11. Eiser heeft een machtiging getekend waarin hij ermee instemt dat alle vorderingen uit hoofde van vergoedingen voor door een derde beroepsmatig verleende rechtsbijstand, kosten voor een deskundige, dwangsommen en immateriële schadevergoedingen ter zake van overschrijding van de redelijke termijn aan zijn gemachtigde worden gecedeerd en dat de genoemde vergoedingen rechtstreeks op de rekening van gemachtigde worden overgemaakt. Voor zover deze bedragen (vanwege verrekening of anderszins) toch naar eiser worden overgemaakt, dan is hij uit hoofde van de machtiging verplicht de vergoeding over te maken naar gemachtigde. De hiervoor genoemde bepalingen in de machtiging brengen naar het oordeel van de rechtbank met zich dat eiser niet persoonlijk gecompenseerd wordt voor veronderstelde spanning en frustratie. De rechtbank ziet in het voorgaande aanleiding om te volstaan met het oordeel dat de redelijke termijn is overschreden en geen compensatie in de vorm van schadevergoeding toe te kennen.
Proceskosten
12. Voor een proceskostenveroordeling bestaat geen aanleiding.

Beslissing

De rechtbank:
  • verklaart het beroep ongegrond;
  • wijst het verzoek om vergoeding van immateriële schade af.
Deze uitspraak is gedaan door mr.
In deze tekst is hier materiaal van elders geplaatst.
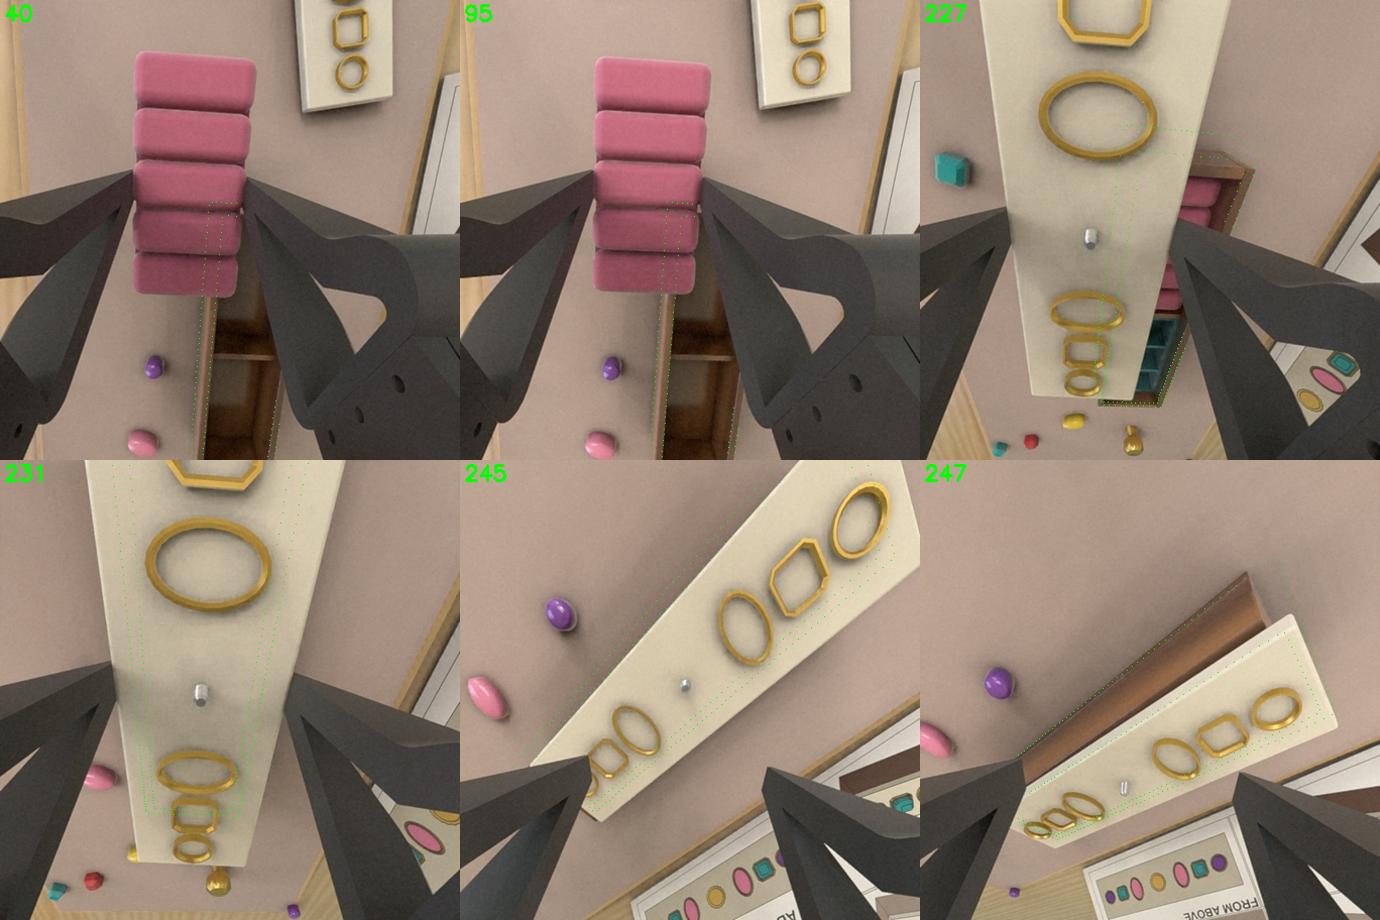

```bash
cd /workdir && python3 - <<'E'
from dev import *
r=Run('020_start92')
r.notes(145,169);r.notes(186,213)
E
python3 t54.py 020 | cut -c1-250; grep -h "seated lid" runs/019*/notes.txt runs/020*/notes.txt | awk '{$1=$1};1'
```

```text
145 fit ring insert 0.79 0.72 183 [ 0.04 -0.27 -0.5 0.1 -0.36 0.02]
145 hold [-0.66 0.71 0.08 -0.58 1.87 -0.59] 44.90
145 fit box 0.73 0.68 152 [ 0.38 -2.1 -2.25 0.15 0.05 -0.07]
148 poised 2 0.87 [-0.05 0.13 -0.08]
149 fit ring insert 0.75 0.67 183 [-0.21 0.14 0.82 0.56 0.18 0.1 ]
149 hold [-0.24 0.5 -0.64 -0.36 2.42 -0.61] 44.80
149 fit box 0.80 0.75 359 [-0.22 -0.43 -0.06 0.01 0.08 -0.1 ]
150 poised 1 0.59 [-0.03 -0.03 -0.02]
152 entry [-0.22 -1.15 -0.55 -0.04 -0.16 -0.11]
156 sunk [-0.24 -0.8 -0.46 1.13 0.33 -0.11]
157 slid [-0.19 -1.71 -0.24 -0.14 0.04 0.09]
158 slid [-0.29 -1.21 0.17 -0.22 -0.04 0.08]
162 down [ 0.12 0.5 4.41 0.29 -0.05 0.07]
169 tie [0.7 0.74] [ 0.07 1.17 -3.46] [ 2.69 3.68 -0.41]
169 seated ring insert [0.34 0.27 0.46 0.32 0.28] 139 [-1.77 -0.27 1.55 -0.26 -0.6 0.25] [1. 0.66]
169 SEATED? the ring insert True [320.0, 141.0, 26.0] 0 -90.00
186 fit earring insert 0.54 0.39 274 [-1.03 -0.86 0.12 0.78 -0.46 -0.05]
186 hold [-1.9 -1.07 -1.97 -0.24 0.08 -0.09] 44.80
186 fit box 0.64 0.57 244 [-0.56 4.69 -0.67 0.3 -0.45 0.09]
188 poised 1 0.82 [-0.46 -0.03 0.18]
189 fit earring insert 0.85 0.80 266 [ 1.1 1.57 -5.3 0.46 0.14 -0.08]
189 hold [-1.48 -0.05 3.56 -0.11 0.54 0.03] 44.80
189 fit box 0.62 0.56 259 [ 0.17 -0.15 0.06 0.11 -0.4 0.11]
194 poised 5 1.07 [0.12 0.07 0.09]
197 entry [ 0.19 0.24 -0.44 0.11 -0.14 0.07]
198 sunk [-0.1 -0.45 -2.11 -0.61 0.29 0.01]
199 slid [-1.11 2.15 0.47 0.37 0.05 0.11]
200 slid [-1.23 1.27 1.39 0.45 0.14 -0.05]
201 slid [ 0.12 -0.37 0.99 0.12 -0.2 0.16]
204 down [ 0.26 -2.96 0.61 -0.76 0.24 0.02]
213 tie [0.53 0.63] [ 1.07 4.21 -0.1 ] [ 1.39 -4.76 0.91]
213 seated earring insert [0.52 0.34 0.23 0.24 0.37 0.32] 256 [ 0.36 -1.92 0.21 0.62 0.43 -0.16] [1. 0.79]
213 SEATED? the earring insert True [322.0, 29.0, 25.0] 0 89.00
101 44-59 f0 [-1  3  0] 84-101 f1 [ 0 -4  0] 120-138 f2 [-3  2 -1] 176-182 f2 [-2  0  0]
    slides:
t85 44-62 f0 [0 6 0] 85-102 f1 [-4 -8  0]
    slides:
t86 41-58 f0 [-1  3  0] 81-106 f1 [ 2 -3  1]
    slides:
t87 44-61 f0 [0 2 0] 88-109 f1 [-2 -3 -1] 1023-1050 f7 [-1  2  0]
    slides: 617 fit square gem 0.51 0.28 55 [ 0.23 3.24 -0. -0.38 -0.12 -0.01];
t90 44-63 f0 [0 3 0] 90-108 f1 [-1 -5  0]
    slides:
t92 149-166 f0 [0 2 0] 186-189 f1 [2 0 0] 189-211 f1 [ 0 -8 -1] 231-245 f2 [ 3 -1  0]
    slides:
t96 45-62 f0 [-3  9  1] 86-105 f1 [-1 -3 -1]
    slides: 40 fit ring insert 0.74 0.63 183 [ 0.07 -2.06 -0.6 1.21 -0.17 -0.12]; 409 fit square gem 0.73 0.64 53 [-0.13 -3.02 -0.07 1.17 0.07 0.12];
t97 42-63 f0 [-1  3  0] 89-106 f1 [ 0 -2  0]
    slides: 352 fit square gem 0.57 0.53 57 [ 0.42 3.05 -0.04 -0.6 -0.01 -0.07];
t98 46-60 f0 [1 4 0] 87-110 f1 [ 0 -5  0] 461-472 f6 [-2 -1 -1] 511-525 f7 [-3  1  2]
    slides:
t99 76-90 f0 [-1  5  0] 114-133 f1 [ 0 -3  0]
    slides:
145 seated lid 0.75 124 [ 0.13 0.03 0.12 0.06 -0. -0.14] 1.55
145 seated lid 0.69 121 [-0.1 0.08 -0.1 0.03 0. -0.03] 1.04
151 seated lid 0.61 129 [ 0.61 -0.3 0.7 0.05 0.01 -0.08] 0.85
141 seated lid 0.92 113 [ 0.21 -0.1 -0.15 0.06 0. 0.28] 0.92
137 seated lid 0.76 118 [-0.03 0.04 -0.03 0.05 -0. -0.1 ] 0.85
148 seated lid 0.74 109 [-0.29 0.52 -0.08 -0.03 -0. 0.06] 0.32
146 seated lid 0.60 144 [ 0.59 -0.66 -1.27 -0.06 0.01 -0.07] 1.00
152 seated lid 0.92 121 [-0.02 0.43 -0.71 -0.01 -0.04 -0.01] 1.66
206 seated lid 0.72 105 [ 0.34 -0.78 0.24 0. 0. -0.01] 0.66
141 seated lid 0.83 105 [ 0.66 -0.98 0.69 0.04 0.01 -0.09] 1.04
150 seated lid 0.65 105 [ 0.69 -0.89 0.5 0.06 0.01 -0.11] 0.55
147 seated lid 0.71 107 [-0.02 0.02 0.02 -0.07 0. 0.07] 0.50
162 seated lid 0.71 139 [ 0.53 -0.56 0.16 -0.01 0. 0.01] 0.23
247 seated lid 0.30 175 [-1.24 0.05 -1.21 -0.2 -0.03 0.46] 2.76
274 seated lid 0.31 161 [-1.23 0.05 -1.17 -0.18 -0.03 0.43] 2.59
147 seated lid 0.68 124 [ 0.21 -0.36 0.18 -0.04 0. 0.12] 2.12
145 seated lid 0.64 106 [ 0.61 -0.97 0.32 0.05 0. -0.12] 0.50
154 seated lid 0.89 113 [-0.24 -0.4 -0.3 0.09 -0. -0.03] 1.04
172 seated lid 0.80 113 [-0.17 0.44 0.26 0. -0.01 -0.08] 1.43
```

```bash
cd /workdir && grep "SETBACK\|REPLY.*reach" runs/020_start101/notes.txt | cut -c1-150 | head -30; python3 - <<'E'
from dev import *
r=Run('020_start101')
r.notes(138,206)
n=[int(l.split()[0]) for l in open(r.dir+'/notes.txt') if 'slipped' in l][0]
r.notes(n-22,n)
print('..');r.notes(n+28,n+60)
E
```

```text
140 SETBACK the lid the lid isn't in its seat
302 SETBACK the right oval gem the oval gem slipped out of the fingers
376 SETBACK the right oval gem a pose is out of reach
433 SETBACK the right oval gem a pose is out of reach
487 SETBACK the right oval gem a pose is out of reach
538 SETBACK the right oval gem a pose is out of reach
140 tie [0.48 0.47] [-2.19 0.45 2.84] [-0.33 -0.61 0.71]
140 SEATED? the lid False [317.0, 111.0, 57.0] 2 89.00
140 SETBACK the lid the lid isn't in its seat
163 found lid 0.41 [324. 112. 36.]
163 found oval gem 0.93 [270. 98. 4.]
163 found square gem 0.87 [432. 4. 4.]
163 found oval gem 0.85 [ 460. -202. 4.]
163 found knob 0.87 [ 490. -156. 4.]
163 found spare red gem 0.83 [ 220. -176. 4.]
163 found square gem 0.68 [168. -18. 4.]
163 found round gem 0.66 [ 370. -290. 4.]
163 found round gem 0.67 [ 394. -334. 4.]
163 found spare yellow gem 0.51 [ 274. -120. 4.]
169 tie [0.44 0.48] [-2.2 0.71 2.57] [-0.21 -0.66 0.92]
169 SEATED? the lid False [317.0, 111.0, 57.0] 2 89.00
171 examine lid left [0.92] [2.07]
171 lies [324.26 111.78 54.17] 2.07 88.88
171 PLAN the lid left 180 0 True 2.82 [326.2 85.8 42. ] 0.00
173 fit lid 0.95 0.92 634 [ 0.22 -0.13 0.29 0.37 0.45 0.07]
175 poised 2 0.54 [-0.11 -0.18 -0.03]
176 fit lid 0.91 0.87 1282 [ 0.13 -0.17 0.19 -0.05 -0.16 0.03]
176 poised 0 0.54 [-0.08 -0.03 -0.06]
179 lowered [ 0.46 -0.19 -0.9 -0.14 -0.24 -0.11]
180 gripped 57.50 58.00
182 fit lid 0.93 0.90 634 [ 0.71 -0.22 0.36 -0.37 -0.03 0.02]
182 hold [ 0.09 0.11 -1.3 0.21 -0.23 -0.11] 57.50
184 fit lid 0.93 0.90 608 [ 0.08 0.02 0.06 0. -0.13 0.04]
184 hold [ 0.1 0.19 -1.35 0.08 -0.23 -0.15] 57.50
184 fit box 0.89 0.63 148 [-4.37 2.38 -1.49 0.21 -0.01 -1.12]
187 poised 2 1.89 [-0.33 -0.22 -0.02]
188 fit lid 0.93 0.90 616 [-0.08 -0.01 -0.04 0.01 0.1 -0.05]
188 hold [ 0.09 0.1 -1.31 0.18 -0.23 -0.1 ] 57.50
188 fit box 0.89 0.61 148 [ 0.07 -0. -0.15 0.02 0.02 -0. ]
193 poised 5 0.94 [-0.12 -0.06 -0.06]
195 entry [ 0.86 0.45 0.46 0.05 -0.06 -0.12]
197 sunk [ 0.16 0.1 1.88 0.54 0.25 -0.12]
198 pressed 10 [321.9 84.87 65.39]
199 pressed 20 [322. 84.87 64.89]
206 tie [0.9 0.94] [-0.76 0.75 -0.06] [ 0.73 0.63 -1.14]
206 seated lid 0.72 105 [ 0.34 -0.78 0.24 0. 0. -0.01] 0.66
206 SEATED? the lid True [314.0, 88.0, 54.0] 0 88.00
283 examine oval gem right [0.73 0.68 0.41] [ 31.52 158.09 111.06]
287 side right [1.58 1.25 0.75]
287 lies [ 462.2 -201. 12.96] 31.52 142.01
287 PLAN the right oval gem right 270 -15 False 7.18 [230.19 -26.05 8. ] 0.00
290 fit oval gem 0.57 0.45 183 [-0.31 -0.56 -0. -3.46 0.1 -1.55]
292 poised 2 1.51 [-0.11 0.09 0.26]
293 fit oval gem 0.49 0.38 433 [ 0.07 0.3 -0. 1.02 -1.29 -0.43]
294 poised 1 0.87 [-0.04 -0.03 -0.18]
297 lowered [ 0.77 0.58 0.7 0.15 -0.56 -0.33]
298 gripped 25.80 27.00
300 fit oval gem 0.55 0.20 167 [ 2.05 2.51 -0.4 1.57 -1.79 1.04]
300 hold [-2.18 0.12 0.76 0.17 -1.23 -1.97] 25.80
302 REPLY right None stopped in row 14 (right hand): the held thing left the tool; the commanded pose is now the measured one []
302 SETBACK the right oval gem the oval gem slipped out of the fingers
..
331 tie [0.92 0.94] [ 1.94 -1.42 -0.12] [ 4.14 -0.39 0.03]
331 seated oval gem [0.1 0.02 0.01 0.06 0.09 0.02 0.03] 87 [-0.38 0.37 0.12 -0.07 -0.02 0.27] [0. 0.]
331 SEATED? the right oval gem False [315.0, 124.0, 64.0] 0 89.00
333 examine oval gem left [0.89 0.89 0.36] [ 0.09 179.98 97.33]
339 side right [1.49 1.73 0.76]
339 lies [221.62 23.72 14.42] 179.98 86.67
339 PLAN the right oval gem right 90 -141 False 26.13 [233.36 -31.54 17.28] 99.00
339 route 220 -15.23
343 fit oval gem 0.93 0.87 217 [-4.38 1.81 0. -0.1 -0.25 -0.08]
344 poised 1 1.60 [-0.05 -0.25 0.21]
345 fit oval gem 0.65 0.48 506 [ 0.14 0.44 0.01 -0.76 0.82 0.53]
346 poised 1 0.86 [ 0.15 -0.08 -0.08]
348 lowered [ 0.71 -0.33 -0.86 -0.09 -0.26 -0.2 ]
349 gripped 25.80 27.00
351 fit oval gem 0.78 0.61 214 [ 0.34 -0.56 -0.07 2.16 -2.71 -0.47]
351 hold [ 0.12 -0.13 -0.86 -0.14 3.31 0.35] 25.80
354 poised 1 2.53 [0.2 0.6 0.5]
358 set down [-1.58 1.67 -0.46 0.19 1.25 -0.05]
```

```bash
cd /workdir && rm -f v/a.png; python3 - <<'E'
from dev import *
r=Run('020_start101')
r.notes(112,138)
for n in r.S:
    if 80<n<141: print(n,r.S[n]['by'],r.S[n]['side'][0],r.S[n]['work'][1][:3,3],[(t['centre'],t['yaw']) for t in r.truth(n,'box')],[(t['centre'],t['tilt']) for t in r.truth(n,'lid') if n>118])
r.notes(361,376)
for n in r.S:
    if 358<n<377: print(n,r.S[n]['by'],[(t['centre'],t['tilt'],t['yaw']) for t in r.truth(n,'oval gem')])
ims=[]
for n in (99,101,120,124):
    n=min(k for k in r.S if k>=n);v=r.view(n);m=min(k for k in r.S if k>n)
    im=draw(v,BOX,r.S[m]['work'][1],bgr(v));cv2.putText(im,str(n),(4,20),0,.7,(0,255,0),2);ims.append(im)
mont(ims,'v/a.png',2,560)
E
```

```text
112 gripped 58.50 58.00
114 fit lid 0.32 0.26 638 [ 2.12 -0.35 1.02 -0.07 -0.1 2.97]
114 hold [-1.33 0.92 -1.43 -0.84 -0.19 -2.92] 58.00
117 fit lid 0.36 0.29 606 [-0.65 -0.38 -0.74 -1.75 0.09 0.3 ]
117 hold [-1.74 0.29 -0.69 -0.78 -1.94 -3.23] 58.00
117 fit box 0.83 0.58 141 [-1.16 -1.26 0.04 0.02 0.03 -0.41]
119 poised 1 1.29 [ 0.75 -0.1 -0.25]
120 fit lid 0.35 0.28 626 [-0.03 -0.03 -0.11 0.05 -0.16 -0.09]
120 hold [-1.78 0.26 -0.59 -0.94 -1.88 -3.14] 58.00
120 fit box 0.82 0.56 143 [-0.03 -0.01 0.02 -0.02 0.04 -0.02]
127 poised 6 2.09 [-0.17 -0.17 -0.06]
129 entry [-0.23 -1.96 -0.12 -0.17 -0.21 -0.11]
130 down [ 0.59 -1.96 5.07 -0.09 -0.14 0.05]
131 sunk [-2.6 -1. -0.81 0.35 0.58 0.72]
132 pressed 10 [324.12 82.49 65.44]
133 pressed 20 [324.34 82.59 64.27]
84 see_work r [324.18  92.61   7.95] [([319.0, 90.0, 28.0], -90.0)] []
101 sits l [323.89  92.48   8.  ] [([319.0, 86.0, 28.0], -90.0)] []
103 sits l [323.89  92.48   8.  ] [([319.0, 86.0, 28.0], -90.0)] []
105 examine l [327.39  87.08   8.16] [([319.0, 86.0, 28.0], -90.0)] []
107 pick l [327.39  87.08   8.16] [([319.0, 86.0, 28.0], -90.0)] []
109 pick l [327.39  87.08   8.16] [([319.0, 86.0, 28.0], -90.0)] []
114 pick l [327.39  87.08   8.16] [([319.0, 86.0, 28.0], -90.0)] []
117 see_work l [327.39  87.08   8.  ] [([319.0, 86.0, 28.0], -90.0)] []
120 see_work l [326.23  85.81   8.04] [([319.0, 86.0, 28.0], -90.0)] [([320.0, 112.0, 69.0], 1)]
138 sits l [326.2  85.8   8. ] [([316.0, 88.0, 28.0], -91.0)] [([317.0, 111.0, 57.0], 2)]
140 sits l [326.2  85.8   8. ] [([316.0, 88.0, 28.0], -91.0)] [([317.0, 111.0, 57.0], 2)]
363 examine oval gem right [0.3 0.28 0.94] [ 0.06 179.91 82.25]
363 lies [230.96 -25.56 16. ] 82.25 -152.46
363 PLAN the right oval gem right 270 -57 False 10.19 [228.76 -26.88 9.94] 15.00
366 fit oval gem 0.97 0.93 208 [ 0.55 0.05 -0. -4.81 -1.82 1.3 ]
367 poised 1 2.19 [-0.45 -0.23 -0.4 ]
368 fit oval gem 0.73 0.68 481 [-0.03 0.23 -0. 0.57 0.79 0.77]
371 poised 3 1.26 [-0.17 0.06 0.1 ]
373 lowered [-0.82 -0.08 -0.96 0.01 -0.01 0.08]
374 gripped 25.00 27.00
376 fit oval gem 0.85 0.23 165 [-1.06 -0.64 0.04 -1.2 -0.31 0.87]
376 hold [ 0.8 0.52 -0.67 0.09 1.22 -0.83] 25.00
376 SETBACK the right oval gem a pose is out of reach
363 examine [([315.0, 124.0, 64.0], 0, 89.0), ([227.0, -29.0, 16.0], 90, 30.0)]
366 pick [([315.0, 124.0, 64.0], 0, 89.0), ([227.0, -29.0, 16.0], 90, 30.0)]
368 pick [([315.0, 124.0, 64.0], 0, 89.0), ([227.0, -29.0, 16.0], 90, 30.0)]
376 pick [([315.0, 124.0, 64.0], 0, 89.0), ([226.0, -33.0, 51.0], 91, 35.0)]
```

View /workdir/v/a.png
J.J. Arts, voorzitter, en mr. A.D. van Riel en mr. J.G.E. Gieskes, leden, in aanwezigheid van mr. M. van Emden, griffier. De beslissing is in het openbaar uitgesproken op 13 april 2023.
griffier voorzitter
Afschrift verzonden aan partijen op:

Rechtsmiddel

Tegen deze uitspraak kunnen partijen binnen zes weken na de verzenddatum hoger beroep instellen bij het gerechtshof Den Haag (team belastingrecht), Postbus 20302, 2500 EH Den Haag.
Bij het instellen van het hoger beroep dient het volgende in acht te worden genomen:
1. bij het hogerberoepschrift wordt een afschrift van deze uitspraak overgelegd;
2. het hogerberoepschrift moet, indien het op papier wordt ingediend, ondertekend zijn. Verder moet het hoger beroepschrift ten minste het volgende vermelden:
a. de naam en het adres van de indiener;
b. de datum van verzending;
c. een omschrijving van de uitspraak waartegen het hoger beroep is ingesteld;
d. de redenen waarom u het niet eens bent met de uitspraak (de gronden van het hoger beroep).

Voetnoten

1.Hoge Raad 22 april 2005, ECLI:NL:HR:2005:AO9006.
2.Hoge Raad, 19 februari 2016, ECLI:NL:HR:2016:252.